Call it a crisis of confidence - the Islanders certainly do.

Their 5-2 loss to the Bruins on Thursday night was their 18th defeat in 19 games. They've gone a franchise record-tying 12 straight games without a power-play goal and their streak is 0-for-41.

The Islanders' rap sheet this season has been crushingly reliable, with only the numbers seeming to change.

It's no big surprise, then, when guys such as John Tavares and Matt Moulson and P.A. Parenteau start talking about lack of confidence, or second-guessing, or what it'll take to get out of this funk.

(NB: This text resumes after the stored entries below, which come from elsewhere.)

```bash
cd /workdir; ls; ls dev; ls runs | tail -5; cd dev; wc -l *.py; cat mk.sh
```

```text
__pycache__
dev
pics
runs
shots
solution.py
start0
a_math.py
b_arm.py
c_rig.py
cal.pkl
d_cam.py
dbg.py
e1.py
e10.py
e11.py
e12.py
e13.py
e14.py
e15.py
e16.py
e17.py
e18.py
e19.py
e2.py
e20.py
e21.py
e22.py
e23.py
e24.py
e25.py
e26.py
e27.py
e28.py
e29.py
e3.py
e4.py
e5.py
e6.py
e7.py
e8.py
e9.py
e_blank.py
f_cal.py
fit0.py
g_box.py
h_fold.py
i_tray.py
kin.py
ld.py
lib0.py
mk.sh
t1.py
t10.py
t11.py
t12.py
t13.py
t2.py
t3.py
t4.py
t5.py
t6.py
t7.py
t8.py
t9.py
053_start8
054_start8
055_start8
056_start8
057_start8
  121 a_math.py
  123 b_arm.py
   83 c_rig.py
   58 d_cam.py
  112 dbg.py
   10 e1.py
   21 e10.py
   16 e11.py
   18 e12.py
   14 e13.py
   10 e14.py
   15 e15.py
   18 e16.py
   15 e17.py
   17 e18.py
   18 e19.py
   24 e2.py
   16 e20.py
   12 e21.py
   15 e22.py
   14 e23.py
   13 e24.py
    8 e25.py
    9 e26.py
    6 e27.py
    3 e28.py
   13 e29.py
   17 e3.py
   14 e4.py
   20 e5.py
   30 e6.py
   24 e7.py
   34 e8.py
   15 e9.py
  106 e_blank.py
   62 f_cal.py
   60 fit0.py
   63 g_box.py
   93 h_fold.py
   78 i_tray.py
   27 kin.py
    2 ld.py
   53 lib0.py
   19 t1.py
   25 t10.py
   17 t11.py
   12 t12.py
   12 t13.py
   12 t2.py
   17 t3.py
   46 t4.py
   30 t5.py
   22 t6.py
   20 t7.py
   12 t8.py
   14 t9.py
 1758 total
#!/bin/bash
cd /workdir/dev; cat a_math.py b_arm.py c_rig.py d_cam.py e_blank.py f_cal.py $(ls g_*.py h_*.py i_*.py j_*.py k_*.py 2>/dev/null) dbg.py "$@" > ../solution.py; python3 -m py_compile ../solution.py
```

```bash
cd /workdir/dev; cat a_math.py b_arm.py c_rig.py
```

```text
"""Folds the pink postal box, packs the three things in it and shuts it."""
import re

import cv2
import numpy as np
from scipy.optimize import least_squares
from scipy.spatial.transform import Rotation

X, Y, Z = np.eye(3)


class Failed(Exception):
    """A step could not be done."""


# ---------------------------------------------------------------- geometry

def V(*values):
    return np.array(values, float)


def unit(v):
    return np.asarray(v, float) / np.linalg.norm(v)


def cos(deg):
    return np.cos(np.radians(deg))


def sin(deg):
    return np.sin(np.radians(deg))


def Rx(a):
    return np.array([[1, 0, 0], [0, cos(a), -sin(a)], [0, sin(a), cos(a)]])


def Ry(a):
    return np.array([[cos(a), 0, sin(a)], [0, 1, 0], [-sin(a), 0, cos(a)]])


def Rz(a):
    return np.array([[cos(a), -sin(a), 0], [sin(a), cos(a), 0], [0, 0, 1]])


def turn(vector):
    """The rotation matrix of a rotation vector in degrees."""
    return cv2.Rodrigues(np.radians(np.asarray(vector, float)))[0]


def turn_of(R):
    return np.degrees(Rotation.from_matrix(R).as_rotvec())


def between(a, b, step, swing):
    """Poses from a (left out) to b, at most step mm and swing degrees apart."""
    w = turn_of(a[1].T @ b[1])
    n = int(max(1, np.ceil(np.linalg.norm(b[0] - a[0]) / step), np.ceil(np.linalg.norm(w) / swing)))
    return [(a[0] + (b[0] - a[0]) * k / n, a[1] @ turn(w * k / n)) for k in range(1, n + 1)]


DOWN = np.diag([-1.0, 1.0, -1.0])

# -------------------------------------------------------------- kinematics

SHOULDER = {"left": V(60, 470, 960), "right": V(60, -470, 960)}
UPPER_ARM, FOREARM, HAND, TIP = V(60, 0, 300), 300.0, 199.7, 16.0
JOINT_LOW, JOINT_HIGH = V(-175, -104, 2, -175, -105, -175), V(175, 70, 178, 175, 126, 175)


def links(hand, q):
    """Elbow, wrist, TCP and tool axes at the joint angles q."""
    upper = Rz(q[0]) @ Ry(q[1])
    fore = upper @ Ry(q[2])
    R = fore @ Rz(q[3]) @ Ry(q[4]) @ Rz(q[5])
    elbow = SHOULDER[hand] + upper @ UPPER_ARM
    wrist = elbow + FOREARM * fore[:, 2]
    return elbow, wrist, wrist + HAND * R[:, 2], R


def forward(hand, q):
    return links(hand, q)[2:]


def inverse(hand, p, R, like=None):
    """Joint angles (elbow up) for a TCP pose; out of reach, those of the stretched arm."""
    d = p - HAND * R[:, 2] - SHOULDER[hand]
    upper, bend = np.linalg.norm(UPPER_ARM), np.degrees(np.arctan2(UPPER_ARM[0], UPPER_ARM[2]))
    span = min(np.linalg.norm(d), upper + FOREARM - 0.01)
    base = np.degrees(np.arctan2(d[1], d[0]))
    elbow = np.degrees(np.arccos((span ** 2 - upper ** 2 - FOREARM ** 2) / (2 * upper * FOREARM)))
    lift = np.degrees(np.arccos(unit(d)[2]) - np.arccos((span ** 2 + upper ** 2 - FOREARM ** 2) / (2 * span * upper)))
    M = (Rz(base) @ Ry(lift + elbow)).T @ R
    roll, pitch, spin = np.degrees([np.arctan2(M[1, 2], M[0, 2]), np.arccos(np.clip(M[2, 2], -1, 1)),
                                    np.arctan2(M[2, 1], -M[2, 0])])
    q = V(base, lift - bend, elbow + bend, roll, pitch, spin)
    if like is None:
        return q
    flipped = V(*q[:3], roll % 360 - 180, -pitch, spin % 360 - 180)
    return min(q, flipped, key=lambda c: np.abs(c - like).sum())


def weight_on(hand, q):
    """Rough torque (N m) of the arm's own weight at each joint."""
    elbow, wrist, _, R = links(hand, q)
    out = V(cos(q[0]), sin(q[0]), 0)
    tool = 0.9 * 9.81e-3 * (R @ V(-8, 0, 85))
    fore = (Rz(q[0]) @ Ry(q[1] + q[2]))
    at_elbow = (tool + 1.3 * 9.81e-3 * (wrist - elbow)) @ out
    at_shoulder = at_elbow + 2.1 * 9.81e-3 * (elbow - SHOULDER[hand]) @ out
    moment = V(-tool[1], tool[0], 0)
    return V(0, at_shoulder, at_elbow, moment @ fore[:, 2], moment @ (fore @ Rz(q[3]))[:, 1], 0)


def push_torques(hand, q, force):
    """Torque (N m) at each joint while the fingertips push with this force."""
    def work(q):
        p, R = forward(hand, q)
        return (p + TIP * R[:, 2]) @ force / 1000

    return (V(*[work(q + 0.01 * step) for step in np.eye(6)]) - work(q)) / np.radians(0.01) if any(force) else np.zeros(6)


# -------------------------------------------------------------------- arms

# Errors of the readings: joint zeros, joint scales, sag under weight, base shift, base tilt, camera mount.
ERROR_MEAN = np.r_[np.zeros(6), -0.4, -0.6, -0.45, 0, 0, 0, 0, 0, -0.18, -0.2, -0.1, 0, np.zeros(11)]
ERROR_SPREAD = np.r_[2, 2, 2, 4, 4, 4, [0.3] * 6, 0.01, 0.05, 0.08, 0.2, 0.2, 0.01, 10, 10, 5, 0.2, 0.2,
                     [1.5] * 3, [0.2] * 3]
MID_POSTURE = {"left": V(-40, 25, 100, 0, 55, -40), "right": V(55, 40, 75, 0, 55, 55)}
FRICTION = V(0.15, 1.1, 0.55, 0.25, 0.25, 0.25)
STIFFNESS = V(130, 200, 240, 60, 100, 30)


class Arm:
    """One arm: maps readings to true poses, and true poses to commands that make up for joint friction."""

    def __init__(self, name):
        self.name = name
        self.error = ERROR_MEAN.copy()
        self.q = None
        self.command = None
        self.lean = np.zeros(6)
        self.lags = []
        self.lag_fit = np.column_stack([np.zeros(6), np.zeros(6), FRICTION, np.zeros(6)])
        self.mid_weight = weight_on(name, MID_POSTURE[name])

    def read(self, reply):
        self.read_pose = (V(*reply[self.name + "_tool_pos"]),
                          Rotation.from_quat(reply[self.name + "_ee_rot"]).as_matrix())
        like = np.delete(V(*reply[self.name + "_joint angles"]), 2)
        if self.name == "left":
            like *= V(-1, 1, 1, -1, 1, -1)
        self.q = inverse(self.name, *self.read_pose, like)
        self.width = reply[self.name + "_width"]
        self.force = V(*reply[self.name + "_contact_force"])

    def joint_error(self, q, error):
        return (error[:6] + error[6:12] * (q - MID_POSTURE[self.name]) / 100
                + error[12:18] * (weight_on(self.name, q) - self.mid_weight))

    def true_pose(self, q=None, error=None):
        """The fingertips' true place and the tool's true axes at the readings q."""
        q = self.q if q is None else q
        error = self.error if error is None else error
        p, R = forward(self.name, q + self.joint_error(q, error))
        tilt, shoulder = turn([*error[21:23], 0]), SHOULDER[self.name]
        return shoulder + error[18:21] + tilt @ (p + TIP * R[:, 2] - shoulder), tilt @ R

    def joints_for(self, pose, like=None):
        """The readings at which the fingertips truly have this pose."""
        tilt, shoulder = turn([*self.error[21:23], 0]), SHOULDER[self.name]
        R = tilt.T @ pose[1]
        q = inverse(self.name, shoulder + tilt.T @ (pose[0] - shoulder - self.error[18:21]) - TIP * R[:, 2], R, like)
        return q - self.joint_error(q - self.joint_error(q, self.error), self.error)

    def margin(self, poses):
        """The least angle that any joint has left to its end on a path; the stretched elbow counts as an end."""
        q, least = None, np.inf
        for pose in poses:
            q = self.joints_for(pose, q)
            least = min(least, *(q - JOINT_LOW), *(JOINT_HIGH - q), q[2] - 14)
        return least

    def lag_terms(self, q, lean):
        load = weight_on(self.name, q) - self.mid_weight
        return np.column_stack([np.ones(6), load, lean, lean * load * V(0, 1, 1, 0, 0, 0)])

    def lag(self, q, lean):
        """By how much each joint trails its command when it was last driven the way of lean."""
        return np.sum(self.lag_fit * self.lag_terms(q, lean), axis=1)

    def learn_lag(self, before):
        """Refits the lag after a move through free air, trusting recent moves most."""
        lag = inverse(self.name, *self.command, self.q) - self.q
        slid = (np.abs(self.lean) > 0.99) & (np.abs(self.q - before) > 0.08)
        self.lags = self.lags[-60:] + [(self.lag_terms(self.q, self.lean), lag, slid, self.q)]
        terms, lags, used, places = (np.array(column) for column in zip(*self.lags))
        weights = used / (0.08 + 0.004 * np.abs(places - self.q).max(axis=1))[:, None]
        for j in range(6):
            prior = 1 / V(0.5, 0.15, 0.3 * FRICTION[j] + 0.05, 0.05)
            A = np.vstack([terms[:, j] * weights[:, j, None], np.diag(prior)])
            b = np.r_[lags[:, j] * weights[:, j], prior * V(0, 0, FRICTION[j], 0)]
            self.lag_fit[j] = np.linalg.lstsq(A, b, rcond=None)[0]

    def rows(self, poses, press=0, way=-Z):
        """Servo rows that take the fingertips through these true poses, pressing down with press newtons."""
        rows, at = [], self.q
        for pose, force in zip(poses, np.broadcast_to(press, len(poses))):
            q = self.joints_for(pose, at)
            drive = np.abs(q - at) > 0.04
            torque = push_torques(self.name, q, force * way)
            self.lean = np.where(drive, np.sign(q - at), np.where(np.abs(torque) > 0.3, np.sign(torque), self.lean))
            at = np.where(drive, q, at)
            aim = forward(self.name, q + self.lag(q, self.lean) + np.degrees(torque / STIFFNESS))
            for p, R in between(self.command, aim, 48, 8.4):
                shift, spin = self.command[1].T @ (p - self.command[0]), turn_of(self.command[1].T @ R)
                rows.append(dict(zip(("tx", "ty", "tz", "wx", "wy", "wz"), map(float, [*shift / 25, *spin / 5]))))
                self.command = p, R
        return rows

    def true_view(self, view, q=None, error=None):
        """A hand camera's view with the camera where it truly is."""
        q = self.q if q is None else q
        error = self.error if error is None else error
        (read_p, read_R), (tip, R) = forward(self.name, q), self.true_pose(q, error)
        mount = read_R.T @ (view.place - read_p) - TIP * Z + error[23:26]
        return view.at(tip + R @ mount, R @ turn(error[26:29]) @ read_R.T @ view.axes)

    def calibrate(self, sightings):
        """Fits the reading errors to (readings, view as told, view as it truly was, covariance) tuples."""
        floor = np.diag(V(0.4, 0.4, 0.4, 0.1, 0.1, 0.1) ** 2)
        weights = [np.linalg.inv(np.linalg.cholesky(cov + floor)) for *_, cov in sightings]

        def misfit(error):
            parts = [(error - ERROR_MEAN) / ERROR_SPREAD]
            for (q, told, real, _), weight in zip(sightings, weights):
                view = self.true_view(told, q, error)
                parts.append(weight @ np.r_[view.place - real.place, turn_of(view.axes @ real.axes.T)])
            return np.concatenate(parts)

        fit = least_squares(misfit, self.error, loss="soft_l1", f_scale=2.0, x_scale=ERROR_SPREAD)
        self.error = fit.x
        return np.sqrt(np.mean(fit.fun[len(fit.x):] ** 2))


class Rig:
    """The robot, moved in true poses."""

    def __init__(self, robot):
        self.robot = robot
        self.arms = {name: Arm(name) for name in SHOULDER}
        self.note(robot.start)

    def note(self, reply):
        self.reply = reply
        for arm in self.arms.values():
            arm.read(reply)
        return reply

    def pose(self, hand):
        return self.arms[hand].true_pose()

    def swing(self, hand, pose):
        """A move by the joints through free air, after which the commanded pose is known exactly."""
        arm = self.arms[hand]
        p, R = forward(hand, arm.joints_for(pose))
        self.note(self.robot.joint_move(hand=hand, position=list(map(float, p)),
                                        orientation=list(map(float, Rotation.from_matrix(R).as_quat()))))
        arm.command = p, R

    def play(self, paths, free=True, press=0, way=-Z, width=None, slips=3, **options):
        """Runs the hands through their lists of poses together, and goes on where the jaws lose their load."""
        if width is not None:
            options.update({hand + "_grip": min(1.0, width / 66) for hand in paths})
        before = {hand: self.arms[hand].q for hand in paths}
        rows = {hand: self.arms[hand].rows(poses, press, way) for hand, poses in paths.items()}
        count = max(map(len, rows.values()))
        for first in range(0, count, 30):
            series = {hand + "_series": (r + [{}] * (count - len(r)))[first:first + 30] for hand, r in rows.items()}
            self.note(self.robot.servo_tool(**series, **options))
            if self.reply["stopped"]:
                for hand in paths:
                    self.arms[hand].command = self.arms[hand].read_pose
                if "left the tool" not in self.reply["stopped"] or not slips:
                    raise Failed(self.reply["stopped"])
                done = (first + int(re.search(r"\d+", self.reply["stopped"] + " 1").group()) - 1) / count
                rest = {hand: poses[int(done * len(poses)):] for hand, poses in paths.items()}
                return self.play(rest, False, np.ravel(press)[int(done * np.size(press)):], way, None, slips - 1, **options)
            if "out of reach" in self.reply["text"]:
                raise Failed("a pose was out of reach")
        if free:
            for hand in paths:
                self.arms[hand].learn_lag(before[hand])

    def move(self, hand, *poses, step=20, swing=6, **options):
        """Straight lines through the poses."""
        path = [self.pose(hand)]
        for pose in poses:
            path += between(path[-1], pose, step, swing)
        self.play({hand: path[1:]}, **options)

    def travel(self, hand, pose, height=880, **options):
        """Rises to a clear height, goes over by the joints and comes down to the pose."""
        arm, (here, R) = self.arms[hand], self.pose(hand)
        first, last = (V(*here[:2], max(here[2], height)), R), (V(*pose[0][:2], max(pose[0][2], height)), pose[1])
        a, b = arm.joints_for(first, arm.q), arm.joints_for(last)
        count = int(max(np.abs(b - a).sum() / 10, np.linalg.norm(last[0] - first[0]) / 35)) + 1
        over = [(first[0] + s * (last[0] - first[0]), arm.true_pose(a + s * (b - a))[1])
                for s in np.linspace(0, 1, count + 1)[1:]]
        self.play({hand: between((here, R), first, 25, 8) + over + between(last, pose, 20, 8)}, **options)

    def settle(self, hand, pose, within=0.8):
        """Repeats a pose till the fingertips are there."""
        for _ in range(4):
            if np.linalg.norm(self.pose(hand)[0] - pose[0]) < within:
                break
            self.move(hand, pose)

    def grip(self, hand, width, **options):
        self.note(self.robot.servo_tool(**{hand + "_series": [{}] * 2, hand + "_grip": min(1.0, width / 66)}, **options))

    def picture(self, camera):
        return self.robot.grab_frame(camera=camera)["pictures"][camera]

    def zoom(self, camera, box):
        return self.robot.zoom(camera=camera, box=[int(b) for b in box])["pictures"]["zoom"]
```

The concern now is whether these Islanders (5-16-5) have become something of a self-fulfilling prophecy, especially when it comes to the power play. For a team that has scored only 55 goals all season (29th in the league), the power-play outage has taken on morale-crushing resonance. They have 16 man-up goals this season, tied for 21st in the league, entering Saturday night's game against Atlanta at Nassau Coliseum.

Parenteau, for one, didn't hesitate to agree that the psychological aspect of the game has been affecting play.

"No doubt about it," he said. "It's a big part of any sport. Confidence is a big part of it. We play with confidence five-on-five, and we're a lot more confident when we're making plays [then]. We're at the point where we don't even want a power play, almost. We're going to get out of it, though. Confidence goes and comes back."

Tavares, who hasn't scored a power-play goal since Oct. 27 and has one goal in the last eight games, said after practice Friday that for all the attempts at optimism, lack of execution is taking its toll. He nearly scored a man-up goal on the back door in the second period of Thursday's game, but the rebound skittered off the boards to set up a goal by Brad Marchand that gave the Bruins the lead.

"I'll be honest, it's really hard," Tavares said. "You work so hard to be at this level and to prepare and do things well and have things go your way, and when it doesn't, sometimes you play mind games with yourself."

Even so, coach Jack Capuano tended to disagree. "I don't think" it's a confidence issue, he said. "I don't even know what confidence really means when you break it down. I think mentally, it's just a little draining on the guys . . . Somehow, some way, hopefully these bounces are going to turn in our favor."

Moulson said it is a question of breaking through whatever invisible barrier seems to be hindering their play. "We just have to get back to that [winning] mentality," he said. "At some point, we're going to really have a breakthrough game and hopefully carry that confidence into a streak."

Until then, the current issues are "something we talk about," he said. "It's something that's in all of our play right now, not just the power play."